No hubo sermón. No hubo reprimenda. Solo una mano gentil en la espalda de Catalina, llevándola con firmeza hasta la puerta del baño junto al estudio. Catalina entró sin mirar atrás. Cerró el pestillo.

Se quedó un segundo con la frente apoyada en la madera. El baño era un refugio precario. Abrió la caja, leyó las instrucciones con atención infrecuente, como si estudiar esos pasos le otorgara control. Se lavó las manos. El mareo se había vuelto un rumor en la base del cráneo. Pensó en el pastillero de la mañana, en la casilla llena, en la vez que cambió de huso horario y decidió que tomar la píldora “apenas despertara” sería suficiente. Pensó en los días en Roma, en la rutina de entonces, en el cuerpo sin la protección que le otorgaba el fármaco .Y ahora esto.

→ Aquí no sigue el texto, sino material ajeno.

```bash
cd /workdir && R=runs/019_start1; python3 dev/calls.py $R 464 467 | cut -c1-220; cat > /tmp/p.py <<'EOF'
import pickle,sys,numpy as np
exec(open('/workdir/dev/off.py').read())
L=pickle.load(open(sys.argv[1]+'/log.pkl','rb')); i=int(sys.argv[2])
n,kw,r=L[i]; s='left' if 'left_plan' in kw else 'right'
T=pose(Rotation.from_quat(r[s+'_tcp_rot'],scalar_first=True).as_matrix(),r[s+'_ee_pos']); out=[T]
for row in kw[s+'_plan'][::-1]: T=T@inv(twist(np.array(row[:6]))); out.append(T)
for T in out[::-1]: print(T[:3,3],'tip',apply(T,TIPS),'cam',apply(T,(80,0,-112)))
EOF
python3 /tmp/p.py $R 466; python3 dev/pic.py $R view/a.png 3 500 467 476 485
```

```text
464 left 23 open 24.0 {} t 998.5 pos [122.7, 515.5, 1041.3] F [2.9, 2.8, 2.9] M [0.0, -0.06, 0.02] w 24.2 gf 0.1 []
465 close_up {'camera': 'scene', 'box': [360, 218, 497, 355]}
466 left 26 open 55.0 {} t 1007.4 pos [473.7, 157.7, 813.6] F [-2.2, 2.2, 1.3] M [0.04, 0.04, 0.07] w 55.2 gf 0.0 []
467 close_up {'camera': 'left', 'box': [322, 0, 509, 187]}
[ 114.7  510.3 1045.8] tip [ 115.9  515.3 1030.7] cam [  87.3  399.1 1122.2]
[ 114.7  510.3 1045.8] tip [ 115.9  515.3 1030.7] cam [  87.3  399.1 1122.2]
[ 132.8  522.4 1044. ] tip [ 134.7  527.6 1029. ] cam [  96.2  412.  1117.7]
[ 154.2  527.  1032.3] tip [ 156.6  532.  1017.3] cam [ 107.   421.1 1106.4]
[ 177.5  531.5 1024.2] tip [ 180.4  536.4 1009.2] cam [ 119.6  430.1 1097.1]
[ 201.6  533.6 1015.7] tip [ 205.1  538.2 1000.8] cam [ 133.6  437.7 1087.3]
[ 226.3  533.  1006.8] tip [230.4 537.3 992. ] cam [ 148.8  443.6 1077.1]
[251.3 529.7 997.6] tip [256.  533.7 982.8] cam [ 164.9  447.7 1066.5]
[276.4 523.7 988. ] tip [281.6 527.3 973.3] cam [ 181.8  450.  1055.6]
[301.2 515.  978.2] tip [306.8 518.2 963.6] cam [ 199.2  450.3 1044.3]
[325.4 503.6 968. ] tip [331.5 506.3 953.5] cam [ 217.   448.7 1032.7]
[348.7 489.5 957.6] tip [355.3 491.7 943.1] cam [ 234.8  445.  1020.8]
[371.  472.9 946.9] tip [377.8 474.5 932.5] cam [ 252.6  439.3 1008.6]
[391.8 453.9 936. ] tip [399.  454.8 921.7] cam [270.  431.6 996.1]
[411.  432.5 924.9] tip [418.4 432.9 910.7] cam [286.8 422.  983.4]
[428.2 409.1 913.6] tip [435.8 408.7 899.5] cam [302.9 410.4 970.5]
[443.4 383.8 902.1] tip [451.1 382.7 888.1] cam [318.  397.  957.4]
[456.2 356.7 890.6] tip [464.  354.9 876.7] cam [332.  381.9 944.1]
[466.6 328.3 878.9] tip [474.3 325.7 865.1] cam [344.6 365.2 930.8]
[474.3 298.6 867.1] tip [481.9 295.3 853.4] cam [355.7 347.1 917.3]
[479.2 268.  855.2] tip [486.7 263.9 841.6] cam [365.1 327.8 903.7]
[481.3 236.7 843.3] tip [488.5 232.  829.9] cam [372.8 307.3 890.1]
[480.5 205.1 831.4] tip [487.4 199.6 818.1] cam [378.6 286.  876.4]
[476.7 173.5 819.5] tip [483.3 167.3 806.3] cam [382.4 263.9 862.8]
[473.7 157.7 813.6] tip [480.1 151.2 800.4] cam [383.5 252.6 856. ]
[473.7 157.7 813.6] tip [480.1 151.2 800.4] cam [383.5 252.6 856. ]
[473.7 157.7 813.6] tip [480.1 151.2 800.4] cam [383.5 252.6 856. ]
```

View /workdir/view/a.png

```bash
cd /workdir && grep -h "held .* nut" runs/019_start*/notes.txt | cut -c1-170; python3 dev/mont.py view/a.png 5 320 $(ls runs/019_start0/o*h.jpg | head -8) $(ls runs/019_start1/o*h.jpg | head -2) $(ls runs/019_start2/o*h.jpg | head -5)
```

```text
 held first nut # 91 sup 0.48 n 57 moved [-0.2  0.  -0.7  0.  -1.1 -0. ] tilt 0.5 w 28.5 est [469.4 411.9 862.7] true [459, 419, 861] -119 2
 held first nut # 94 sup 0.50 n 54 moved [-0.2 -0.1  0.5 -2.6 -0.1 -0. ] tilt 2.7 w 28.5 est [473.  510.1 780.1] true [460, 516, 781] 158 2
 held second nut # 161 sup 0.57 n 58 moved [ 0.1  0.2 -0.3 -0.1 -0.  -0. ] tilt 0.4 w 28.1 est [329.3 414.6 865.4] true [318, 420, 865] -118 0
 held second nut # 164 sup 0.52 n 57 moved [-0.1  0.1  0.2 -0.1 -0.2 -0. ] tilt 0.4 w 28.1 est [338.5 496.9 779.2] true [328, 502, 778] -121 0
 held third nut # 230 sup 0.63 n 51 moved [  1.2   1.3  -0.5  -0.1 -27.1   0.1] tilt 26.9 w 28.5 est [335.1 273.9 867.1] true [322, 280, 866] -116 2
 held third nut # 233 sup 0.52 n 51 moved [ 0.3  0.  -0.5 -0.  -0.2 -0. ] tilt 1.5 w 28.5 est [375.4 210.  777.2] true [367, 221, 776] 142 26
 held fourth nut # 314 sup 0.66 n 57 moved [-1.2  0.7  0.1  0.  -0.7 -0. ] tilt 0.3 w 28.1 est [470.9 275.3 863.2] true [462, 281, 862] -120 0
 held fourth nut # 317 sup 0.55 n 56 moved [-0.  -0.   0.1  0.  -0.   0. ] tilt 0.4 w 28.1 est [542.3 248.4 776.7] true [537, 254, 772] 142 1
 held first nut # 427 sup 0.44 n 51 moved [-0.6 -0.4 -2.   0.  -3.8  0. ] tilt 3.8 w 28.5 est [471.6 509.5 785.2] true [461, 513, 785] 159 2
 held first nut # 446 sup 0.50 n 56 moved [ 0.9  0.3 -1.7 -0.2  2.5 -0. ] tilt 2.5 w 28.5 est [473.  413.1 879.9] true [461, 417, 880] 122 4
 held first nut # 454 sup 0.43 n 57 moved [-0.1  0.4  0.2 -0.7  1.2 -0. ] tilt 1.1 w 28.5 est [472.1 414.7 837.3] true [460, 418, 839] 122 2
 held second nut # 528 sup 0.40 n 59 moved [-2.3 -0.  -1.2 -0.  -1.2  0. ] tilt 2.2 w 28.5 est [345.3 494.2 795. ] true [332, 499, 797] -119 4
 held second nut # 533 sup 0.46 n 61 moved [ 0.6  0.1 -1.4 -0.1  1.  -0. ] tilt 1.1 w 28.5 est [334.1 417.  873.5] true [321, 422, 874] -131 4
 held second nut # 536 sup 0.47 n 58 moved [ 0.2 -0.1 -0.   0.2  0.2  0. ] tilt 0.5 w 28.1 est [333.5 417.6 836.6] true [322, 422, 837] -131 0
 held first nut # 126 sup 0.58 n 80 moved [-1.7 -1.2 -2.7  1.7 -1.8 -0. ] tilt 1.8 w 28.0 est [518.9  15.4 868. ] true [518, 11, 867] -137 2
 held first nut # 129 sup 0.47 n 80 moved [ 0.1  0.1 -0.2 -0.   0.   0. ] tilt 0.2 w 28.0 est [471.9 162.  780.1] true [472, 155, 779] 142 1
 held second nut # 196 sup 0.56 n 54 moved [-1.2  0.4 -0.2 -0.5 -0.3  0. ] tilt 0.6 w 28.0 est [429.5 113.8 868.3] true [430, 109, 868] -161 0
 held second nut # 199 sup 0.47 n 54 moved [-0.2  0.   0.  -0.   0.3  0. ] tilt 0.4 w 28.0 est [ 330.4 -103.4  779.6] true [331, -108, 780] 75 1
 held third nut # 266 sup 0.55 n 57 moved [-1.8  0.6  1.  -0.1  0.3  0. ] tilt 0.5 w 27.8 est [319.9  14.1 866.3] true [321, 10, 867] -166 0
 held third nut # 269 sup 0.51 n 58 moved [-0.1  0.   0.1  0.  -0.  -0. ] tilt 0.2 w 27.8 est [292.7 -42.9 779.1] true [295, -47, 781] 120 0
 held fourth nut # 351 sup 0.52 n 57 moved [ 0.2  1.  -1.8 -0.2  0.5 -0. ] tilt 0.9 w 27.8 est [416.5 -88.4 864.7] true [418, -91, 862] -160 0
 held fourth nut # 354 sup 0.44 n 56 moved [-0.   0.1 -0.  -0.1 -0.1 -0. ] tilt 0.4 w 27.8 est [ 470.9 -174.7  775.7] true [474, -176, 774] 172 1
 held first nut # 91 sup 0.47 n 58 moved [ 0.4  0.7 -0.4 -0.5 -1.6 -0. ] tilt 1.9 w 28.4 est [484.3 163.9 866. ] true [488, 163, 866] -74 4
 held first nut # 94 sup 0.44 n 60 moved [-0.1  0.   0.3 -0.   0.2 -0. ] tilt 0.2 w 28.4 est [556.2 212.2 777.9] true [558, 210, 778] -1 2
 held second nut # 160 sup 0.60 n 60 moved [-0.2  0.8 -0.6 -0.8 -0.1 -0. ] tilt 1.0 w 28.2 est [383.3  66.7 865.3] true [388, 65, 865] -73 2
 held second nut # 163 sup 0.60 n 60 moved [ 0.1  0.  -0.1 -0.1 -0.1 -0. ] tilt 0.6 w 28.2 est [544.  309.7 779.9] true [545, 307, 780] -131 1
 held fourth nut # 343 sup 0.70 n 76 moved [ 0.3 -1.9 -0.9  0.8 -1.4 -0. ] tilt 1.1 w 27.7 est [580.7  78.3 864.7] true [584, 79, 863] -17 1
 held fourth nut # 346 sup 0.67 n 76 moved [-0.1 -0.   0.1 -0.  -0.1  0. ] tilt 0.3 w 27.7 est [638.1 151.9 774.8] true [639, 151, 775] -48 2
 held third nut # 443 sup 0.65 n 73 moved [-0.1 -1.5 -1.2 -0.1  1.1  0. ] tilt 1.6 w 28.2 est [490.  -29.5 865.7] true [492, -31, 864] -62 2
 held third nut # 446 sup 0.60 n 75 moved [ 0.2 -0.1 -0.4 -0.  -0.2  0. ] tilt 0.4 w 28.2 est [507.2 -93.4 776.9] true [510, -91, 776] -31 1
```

Se sentó, cumplió el procedimiento, dejó la varilla sobre el borde del lavabo. Miró el temporizador del teléfono, como si los minutos se arrastraran como un caracol. No supo en qué momento apoyó las manos en el mármol para no temblar. No era miedo a un niño. Era miedo al sistema que podía convertir cualquier suceso de su vida en un argumento en su contra. Si el resultado era positivo, Harlan tendría otra herramienta para hundirlos; la usaría en su contra, la usaría para decir que todo había sido una farsa desde el principio, que Logan jugaba en dos tableros, que ella se había colgado de un hombre con demasiados secretos. Si era negativo, la amenaza de Roma se mantenía intacta. Volver, ponerse una túnica que pesaba más que una armadura, asentir en un altar que no era de ella, sentir la respiración de Luca demasiado cerca. No lo veía, pero lo sentía en ese lugar como un ente flotando encima, por detrás de au cabeza, respirando en su cuello.